Food and flavor preference is also something you need to consider. Sounds simple but we largely ignore it. You go out and train with a product that tastes OK but not great. Seems to do the trick. Now it’s race day and you’re 2 hours into the ride and tired of that crap. You still choke it down because you know you need it, but instead of drinking/eating it when you should, you put it off a few minutes. Next time a few more minutes. By the end of the ride you’re cooked because you’ve essentially missed a few feedings by way of procrastination. Do yourself a favor and get some comfort foods in there. Sick of gels and craving an Oreo? Then for the love of God pack some Oreos! Dying for some potato chips on the run? Go for it. Eating food you enjoy will get the calories you need just as well, and will lift your spirits as a bonus.
Recently we brought in two time Kona Champion Tim DeBoom to speak, and he touched on nutrition. If you were in town and chose to skip this event, then you my friend are an idiot. The advice Tim gave that night was priceless. And while I’m not going to tell you all the information you chose to ignore, I will share with you this. Tim and some of the other pro’s he trained with (like 3x Kona Champ Peter Reid), worked on getting a “Steel Gut”. That is, they wanted to train their digestive system to handle pretty much anything that was thrown at them. (Dave Scott also mentioned that he prepared so “I could virtually eat anything I wanted“). So come race day when they needed to make changes, they didn’t have a dainty little tummy that could only handle 1 product without getting upset. So they rode on bean burritos, candy bars, and other gas station food in addition to the regular sports product. What that also did was get them to fully understand how they reacted to various foods, allowing them to refine what worked and what didn’t better. If you try 3 products, the odds of hitting a true winner is much lower than if you’ve tried 50 products.
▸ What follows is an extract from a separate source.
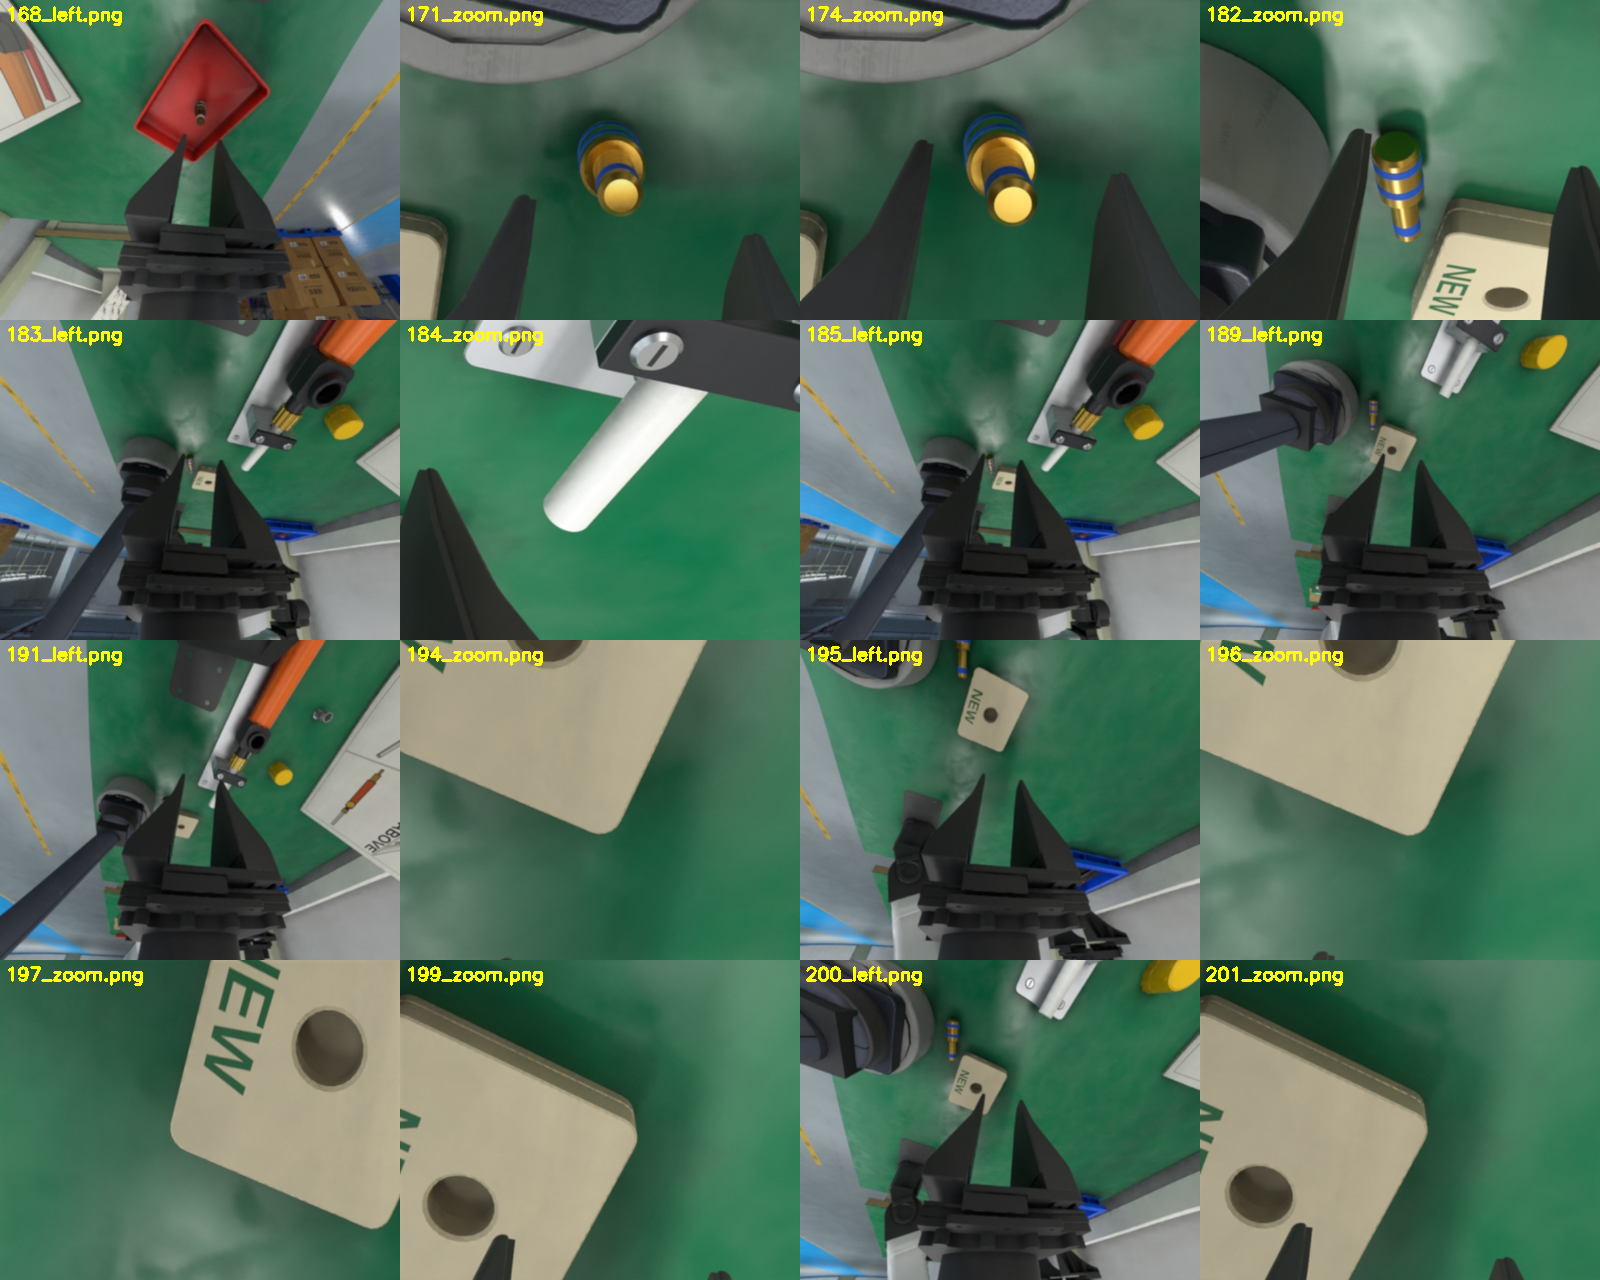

So work on nutrition in training to the point that you have many options on race day. Something is bound to go wrong and you’ll have to make a change or two. Prepare yourself so that you have many cards to play when that time comes. This means experimenting in training, and I mean really experimenting. Not trying 1 flavor of GU versus another, but rather 1 package of Combos versus a packet of applesauce versus cold pizza versus an energy bar that you’ve never heard of versus a PB&J versus potato chips versus NutterButters versus that new flavor of GU.
Then after the race you can put your feet up and listen to everyone tell you their “I kept puking” stories and not have anything to share.